Das Nicht-Wunder des FCH
Der 1. FC Heidenheim strebt in die Bundesliga, das überrascht nur bedingt, ein Grund dafür ist der Trainer
MÜNCHEN (SID) - Wenn beim 1. FC Heidenheim gefeiert wird, „dann richtig“, hatte Trainer Frank Schmidt vor über einem Jahr erzählt, als er nach einem möglichen BundesligaAufstieg gefragt wurde. Dann, ergänzte der 46-Jährige mit einem Schmunzeln, „lassen wir die Mücken auch mal rückwärts fliegen“. Und nun könnte es tatsächlich bald so weit sein, dass die Mücken im 50 000-Einwohner-Städtchen an der Brenz ihr Flugverhalten ändern.
Der 1. FC Heidenheim hat vor dem Saisonfinale am Sonntag (15.30 Uhr/ Sky) bei Spitzenreiter Arminia Bielefeld als Tabellendritter der 2. Liga gute Chancen auf die Relegation gegen Fortuna Düsseldorf oder Werder Bremen. Es mag nach einem Wunder klingen, dass der kleine FCH vor dem großen Hamburger SV steht – der Aufstieg des Clubs wäre allerdings keinesfalls eines.
Der 1. FC Heidenheim, der den FC Bayern im DFB-Pokal-Viertelfinale 2019 beim 4:5 fast blamiert hätte, hat sich seit Jahren mit Gelassenheit, Professionalität, Zusammenhalt, Weitblick und Kontinuität in der 2. Liga etabliert. Schon in der vergangenen Saison gehörte der Verein von der Ostalb lange zu den Aufstiegskandidaten. Und der Erfolg des FCH trägt einen Namen: Frank Schmidt.
Seit 2007, damals noch in der Oberliga, trägt Schmidt die Verantwortung für die Erfolgsgeschichte. Längst ist der gebürtige Heidenheimer zu einer Institution geworden. „Der kann sich nur selbst entlassen“, sagte Clubchef Holger Sanwald, selbst seit 26 Jahren im Verein, zuletzt erst wieder im SWR.
Und das Erfolgsgeheimnis von Schmidt? „Wenn man so lange Trainer ist wie Christian Streich in Freiburg oder ich hier, dann reicht es nicht aus, fachlich gut zu sein.
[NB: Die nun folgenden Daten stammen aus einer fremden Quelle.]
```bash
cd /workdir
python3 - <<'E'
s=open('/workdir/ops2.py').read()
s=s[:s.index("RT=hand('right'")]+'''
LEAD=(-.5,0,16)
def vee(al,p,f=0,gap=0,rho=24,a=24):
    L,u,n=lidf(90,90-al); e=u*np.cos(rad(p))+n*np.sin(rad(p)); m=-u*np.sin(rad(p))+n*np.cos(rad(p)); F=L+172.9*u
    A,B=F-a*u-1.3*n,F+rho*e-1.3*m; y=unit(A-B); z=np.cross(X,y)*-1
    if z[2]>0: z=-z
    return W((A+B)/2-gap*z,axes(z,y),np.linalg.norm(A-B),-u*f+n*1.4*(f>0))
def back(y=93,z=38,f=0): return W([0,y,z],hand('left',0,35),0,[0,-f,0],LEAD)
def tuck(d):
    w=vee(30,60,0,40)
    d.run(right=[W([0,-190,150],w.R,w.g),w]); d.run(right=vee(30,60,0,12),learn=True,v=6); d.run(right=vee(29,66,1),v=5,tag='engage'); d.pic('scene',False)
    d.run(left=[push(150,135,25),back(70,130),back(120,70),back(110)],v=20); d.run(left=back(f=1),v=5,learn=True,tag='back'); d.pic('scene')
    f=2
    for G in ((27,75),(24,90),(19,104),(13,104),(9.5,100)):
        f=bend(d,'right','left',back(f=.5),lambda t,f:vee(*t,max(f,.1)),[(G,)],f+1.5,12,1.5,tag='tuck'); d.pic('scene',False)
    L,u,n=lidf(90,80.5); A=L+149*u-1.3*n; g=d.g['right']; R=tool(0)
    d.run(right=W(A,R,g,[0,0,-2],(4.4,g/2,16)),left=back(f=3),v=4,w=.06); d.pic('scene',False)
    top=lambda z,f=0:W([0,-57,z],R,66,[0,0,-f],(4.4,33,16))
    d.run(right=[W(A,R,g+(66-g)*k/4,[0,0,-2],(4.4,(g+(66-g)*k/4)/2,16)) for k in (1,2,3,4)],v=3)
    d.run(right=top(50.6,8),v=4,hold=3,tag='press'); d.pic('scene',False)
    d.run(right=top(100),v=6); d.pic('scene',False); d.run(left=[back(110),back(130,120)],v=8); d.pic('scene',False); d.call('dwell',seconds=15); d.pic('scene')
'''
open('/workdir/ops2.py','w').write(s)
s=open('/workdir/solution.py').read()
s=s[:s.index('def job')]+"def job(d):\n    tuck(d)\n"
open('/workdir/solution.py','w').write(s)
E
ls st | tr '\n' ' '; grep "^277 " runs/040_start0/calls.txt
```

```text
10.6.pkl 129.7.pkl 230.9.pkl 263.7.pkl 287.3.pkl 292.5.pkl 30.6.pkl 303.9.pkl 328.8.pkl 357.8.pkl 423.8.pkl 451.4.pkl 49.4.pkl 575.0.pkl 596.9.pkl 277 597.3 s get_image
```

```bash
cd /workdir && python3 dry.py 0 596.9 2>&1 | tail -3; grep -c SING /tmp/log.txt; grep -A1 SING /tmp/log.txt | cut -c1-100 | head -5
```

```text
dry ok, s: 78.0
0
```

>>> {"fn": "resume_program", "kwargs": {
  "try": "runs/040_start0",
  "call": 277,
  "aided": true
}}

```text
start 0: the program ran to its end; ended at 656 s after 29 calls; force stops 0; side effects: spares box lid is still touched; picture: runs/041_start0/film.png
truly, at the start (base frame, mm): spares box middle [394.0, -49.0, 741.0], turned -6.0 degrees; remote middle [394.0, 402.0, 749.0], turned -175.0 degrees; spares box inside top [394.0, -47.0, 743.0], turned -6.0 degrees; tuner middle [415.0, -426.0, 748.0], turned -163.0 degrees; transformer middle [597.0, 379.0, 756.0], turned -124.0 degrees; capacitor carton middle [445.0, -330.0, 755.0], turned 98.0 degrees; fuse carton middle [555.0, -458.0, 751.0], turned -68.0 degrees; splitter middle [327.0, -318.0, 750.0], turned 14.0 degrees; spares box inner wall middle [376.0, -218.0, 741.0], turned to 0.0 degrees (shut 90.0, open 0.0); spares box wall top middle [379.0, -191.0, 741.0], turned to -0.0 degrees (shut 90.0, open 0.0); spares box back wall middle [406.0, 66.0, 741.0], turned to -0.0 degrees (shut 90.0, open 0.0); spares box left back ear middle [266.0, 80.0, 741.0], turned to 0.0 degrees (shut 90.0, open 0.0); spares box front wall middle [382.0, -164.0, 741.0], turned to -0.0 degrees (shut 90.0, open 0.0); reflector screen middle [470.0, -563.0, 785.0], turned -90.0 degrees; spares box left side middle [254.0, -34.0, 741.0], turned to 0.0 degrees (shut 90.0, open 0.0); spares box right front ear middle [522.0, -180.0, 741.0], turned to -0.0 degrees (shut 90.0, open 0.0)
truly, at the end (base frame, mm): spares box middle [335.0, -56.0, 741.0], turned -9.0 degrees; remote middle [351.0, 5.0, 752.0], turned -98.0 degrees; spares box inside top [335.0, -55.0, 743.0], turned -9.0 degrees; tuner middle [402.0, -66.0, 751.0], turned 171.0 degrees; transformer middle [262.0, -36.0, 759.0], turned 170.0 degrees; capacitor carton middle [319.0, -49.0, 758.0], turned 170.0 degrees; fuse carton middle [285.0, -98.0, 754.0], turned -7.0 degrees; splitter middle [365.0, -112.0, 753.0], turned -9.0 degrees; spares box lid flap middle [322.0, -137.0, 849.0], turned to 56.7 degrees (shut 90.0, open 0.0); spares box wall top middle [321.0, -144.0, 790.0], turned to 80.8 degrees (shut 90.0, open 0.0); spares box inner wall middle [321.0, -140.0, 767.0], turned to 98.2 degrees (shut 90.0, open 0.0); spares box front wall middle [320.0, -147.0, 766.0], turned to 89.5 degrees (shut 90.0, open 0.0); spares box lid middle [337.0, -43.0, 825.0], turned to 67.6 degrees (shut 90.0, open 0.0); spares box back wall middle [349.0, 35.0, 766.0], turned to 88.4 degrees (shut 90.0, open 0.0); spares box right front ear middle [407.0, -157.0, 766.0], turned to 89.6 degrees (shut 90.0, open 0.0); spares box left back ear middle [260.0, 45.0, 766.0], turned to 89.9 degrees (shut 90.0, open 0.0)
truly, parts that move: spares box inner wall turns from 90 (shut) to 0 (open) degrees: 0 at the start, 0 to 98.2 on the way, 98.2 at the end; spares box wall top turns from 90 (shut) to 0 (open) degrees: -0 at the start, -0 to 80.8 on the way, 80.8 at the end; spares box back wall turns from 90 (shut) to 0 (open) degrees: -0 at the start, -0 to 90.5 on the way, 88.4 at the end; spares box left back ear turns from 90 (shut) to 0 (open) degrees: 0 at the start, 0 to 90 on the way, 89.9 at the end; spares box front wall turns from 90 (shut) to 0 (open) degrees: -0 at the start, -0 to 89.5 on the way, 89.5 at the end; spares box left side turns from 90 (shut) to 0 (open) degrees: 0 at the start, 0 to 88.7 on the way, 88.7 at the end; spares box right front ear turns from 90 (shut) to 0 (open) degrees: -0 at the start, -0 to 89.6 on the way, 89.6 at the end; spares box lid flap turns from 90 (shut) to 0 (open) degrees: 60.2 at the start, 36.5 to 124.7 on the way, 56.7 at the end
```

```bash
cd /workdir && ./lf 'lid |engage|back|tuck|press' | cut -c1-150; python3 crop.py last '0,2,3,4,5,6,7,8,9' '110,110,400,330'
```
Man braucht Sozialkompetenz“, sagte der FCH-Coach der „Zeit“. Vor allem aber, so Schmidt, nehme er sich „nicht wichtiger, als ich bin“. Mit seinen Spielern rede er auch „über andere Dinge, wir lachen und weinen gemeinsam. Also das, was das Leben ausmacht. Fußball ist für mich das Leben.“Angebote für den erfolgreichen Coach gab es einige: „Aber ich fühle mich hier wertgeschätzt.“Weshalb er seinen Vertrag bis 2023 verlängert hat. Der Verein habe, so Schmidt, „immer Ziele und ist nie zufrieden, was gut zu mir passt. Ich bin ein ehrgeiziger und emotionaler Mensch. Es gab noch keinen Tag, an dem ich keinen Bock hatte.“Das überträgt sich auf sein Team.
Zusammen wollen alle nun den Aufstieg realisieren. Auf diesem Weg baut der Club seit Jahren auf die Region und deren Finanzkraft. „Heidenheim alleine wäre vermutlich zu klein, aber die ganze Region gibt das her. Wir haben unsere Nische gefunden“, sagte Sanwald. Auch einen möglichen Aufstieg sieht er pragmatisch. Themen wie der nötige Umbau der nur 15 000 Zuschauer fassenden Voith-Arena, die neben dem Schloss Hellerstein über der Stadt liegt, seien „machbar und lösbar“. Nun fehlt nur noch der letzte Schritt, um die Mücken rückwärts fliegen zu lassen.